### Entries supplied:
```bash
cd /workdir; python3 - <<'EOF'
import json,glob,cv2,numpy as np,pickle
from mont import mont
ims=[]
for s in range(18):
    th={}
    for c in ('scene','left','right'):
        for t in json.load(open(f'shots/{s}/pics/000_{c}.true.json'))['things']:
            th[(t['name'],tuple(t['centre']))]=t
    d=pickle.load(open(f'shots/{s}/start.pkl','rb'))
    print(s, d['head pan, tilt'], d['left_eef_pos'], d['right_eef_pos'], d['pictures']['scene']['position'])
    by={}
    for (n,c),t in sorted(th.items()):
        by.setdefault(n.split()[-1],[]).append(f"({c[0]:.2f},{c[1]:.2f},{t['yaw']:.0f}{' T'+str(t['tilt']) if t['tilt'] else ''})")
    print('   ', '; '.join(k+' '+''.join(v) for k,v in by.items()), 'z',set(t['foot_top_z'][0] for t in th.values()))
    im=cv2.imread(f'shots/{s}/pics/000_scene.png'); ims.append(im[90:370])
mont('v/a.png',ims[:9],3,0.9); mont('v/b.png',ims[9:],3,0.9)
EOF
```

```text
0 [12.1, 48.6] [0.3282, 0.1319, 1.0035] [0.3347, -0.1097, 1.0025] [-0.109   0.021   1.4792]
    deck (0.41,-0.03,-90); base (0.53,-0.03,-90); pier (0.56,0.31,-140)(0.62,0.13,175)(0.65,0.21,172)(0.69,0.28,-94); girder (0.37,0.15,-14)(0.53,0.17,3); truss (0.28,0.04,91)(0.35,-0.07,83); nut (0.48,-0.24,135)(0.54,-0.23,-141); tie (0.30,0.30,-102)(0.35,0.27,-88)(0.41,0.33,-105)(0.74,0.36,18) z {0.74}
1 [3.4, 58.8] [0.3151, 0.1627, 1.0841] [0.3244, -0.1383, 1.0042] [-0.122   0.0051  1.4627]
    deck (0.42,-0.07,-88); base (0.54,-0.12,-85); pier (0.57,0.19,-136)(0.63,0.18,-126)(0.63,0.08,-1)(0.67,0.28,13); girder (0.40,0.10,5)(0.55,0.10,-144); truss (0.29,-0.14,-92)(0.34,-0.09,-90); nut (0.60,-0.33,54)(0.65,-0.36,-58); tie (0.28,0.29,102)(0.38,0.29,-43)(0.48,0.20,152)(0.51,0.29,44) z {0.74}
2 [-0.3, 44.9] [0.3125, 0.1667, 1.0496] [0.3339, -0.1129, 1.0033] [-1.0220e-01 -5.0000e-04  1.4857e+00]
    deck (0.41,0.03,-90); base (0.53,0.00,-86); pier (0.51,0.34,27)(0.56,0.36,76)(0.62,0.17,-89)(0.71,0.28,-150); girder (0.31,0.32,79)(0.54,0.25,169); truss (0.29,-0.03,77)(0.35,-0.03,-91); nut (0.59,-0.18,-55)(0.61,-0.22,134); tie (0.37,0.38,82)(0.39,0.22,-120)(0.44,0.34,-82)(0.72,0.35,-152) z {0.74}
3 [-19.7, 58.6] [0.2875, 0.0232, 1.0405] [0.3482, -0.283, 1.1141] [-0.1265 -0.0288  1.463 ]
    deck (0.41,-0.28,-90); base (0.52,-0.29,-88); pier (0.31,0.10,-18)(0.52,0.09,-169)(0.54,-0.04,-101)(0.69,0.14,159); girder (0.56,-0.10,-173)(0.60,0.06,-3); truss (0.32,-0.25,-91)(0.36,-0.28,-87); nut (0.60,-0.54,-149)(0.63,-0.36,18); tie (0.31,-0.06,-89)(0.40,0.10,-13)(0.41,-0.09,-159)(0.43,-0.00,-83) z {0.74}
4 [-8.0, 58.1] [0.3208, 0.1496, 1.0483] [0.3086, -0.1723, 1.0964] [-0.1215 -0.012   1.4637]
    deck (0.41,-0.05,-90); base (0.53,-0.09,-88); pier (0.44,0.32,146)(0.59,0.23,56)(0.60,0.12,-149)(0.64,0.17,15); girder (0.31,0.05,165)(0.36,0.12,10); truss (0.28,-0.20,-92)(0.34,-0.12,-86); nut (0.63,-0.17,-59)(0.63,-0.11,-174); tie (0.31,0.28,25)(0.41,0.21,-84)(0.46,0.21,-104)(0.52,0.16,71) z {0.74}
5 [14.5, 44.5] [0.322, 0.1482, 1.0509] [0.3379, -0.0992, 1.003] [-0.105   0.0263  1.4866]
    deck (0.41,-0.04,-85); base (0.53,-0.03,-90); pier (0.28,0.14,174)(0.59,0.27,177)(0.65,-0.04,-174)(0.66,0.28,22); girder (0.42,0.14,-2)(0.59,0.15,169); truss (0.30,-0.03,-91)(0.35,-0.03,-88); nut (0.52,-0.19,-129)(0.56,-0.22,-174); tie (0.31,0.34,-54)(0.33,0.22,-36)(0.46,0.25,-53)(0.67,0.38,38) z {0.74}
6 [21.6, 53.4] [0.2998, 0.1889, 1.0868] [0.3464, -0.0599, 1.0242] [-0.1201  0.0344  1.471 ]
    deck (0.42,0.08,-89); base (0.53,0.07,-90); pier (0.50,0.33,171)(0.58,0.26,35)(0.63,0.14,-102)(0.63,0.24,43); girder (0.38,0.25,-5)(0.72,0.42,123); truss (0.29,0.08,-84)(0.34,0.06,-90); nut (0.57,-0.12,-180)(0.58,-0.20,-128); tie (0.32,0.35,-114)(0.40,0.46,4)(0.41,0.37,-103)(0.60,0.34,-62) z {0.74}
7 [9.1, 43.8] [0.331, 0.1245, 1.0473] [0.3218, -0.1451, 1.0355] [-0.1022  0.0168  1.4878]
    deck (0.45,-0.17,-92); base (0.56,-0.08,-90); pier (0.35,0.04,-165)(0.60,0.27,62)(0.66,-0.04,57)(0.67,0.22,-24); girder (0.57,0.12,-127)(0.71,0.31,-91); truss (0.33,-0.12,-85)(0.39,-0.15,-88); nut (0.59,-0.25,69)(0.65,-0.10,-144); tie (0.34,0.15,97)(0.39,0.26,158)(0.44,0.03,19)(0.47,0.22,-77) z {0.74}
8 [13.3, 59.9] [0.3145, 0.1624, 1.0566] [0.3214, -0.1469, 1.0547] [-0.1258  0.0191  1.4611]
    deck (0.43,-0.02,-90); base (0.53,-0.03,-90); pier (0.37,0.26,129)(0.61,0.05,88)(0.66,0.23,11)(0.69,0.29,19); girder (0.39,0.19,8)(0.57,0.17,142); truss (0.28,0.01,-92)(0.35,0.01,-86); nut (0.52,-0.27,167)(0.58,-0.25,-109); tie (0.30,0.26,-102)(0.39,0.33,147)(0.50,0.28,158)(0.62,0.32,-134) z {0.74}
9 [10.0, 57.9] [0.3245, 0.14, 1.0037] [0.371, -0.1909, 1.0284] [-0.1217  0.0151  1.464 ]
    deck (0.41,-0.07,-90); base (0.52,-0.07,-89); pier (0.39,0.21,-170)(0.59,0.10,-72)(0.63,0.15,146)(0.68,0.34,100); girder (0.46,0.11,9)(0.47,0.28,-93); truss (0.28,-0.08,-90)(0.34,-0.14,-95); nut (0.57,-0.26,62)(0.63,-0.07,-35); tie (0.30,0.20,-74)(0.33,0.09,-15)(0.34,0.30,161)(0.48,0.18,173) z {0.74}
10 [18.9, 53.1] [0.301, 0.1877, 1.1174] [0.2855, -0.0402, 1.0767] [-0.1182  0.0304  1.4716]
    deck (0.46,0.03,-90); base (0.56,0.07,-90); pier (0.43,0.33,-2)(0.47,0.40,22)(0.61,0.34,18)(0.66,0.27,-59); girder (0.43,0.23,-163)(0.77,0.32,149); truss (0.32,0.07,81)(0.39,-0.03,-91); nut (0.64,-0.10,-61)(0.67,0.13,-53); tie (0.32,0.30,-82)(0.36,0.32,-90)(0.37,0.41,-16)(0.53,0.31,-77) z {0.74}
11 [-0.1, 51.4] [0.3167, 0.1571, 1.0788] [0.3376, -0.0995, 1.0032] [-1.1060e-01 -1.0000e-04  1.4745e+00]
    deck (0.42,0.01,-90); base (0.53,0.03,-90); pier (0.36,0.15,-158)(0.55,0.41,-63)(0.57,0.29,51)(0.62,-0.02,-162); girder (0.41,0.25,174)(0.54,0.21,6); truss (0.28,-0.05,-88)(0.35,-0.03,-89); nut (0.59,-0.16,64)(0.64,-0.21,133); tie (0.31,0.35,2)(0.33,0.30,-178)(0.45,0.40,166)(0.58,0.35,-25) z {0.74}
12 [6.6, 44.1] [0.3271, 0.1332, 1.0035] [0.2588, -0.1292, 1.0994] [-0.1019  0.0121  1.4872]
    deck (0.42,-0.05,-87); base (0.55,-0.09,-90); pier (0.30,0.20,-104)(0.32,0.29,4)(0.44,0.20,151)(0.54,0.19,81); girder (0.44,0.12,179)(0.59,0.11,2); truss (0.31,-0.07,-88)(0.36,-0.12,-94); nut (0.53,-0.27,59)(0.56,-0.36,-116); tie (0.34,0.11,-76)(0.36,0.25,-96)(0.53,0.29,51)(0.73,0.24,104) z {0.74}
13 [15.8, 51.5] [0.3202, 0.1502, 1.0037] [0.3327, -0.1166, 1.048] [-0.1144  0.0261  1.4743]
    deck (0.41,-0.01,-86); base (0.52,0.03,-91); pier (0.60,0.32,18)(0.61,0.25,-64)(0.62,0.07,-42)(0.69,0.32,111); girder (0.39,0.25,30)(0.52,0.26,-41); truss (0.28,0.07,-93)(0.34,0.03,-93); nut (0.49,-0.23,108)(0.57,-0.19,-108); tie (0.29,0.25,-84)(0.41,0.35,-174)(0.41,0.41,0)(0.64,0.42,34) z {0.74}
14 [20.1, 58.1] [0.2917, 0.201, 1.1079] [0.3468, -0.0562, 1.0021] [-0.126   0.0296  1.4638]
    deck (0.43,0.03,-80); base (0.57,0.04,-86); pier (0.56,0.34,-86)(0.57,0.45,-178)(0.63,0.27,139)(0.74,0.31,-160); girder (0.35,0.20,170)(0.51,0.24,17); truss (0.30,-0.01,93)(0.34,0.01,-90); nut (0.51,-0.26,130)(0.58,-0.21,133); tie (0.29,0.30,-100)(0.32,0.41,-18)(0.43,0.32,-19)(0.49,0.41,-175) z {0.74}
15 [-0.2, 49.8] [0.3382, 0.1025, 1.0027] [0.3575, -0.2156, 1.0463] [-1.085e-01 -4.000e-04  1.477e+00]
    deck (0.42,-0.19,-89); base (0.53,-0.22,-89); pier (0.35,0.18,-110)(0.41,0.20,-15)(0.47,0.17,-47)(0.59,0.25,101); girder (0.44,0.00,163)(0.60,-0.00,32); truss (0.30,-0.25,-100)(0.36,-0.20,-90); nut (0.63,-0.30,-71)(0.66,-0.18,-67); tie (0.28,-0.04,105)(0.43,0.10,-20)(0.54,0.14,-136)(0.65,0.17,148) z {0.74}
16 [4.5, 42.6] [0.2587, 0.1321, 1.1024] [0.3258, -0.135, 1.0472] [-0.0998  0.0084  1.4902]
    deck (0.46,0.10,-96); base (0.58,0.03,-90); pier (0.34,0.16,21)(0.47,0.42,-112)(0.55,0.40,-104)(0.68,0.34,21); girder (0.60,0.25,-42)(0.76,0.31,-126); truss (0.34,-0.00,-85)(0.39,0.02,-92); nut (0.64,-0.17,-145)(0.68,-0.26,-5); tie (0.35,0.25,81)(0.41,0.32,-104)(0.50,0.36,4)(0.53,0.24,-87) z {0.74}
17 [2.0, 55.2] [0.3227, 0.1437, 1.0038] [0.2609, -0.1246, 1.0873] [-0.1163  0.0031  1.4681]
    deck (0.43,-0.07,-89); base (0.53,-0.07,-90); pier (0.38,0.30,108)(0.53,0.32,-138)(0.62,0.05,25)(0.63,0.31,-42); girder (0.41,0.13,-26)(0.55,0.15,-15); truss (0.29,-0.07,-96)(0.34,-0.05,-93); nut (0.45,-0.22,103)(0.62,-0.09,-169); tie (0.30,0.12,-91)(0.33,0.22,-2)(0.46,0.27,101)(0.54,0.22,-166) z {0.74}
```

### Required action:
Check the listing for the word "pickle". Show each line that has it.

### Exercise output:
import json,glob,cv2,numpy as np,pickle
    d=pickle.load(open(f'shots/{s}/start.pkl','rb'))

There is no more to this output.